New Bill May Allow Black Farmers to Reclaim Millions of Acres

After facing centuries of racism that stripped a majority of them of their lands, a new bill could help Black farmers reclaim some of the acres once stolen from them.

The Justice for Black Farmers Act was introduced by U.S. senators Cory Booker, Elizabeth Warren and Kirsten Gillibrand “to address the history of discrimination against Black farmers and ranchers, to require reforms within the Department of Agriculture to prevent future discrimination and for other purposes.”

If approved, the bill would provide land grants through the U.S. Department of Agriculture that allow Black farmers to reclaim up to 160 acres each at no charge.

After the Civil War and Reconstruction, Black farmers owned an estimated 20 million acres of land, according to Mother Jones. In 1920, there were over 949,000 Black American farmers, according to ABC News.

Today, that number has plunged by 98 percent due to the acts of racism that forced entire Black communities from their lands, and systemic racism within the USDA itself — which failed to provide adequate financial assistance and loans to Black farmers during the Great Depression, causing them to lose much of their land.

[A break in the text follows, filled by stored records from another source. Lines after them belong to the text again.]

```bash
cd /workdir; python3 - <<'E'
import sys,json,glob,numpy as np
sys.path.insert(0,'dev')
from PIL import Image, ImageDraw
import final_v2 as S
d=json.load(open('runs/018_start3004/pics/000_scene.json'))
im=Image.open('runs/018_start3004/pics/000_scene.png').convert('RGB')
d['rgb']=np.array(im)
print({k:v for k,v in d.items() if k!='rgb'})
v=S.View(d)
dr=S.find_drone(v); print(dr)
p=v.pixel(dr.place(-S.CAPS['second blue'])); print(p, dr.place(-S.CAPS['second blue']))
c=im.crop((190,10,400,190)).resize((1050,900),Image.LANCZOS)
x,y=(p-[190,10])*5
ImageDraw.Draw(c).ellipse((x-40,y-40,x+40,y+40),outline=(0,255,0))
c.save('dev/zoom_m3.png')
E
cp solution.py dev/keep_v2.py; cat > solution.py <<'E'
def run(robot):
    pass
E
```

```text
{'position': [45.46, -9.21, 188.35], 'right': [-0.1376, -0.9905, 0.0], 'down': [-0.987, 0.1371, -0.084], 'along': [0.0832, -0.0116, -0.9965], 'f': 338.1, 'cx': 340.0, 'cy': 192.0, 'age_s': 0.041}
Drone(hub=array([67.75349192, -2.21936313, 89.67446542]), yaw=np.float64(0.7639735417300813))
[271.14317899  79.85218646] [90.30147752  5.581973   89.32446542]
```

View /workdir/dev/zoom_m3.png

Booker told Mother Jones the bill was an attempt to reverse “destructive forces that were unleashed upon Black farmers over the past century — one of the dark corners of shame in American history.”

In addition to the land grants, the bill would establish an Equitable Land Access Service in the USDA. Annually, $8 billion would be dedicated to purchasing land for new and existing Black farmers and providing grants at a the rate of 20,000 per year over nine years. The bill would also dedicate funding to Historically Black Colleges and Universities and nonprofits with agriculture programs and missions.

The ultimate goal would be to “help new Black farmers get up and running, provide farmer training and provide other assistance ,including support for development of farmer cooperatives.”

Black farmers and advocates acknowledged the bill would not be a cure-all for the long-standing discrimination they’ve faced, but said it would be a step in the right direction.

“I think it’s definitely a step in the right direction … but we need to create pipelines for African Americans to be educated on a 21st-Century farm,” 29-year-old North Carolina farmer Kamal Bell told ABC News. “The production aspect of how to stay in business isn’t taught to you. … We learned this on our own and from other Black farmers we ended up meeting.”

New York farmer and educator Leah Penniman celebrated the legislation and said the bill provided “an “opportunity to reverse and correct the millions of acres of land loss within the Black farming community and fortify the next generation of Black farmers with the foundation they need for successful careers in agriculture.”

“I never dared to imagine that such an elegant, fair, and courageous piece of legislation as the Justice for Black Farmers Act could be introduced,” Penniman continued.  

For those who are skeptical, Booker cites instances in the past when white settlers were granted large acres of land, including the 1850 Donation Land Claim in Oregon and the Homestead Act signed into law by President Abraham Lincoln.

Booker added that the bill provides an “equitable balancing of the scales after decades of systematic racism within the USDA that disadvantaged Black farmers, excluded them from loans and other programs, [and] prevented them from holding on to their land.”